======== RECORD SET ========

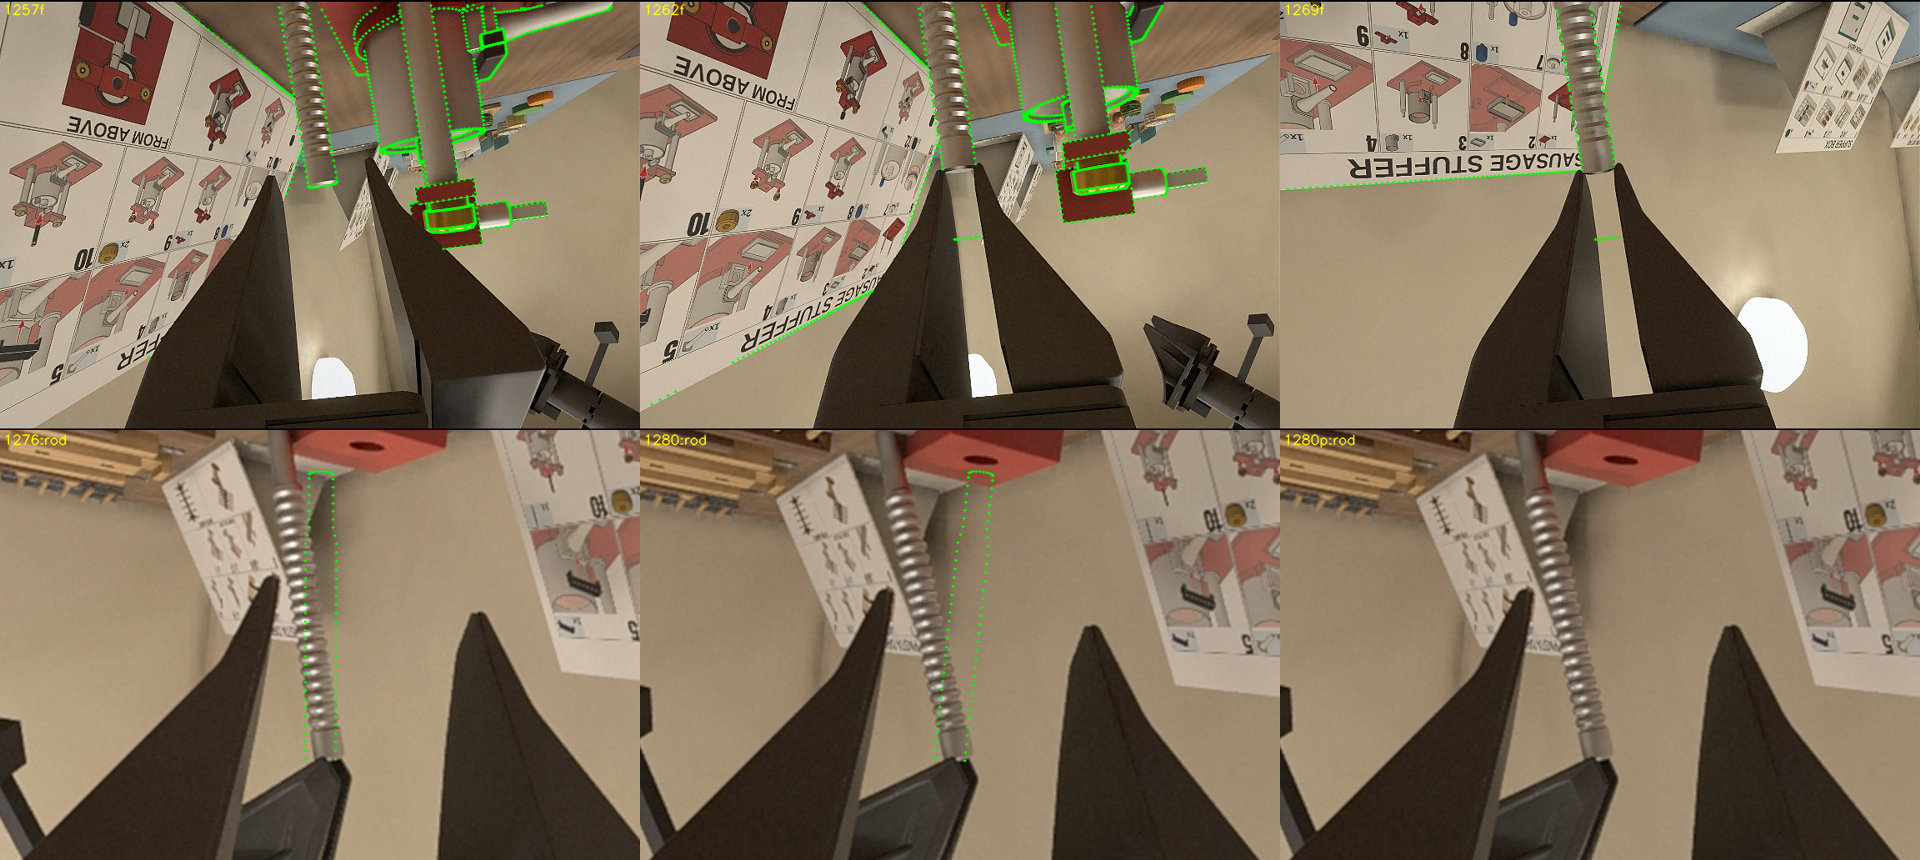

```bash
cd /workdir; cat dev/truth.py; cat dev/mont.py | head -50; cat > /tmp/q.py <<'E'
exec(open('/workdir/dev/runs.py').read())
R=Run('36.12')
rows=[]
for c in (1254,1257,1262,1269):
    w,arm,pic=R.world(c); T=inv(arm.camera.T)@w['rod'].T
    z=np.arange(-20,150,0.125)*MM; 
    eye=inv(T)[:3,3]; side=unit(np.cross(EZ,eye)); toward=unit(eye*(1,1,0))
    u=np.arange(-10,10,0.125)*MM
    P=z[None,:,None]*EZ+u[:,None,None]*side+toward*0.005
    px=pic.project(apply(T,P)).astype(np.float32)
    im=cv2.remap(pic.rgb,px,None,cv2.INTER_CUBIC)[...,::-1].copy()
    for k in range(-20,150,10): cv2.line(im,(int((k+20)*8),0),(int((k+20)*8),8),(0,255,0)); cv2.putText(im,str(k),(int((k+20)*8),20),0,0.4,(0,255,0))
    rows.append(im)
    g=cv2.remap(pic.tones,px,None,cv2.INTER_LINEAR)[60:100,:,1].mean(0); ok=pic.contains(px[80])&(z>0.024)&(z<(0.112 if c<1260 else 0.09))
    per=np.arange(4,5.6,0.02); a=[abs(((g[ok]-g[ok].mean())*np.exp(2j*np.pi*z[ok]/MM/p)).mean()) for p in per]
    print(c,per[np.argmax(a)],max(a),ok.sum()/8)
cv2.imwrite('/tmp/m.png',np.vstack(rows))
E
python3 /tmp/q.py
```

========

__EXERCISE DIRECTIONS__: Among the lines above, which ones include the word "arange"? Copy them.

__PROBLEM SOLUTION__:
    z=np.arange(-20,150,0.125)*MM; 
    u=np.arange(-10,10,0.125)*MM
    per=np.arange(4,5.6,0.02); a=[abs(((g[ok]-g[ok].mean())*np.exp(2j*np.pi*z[ok]/MM/p)).mean()) for p in per]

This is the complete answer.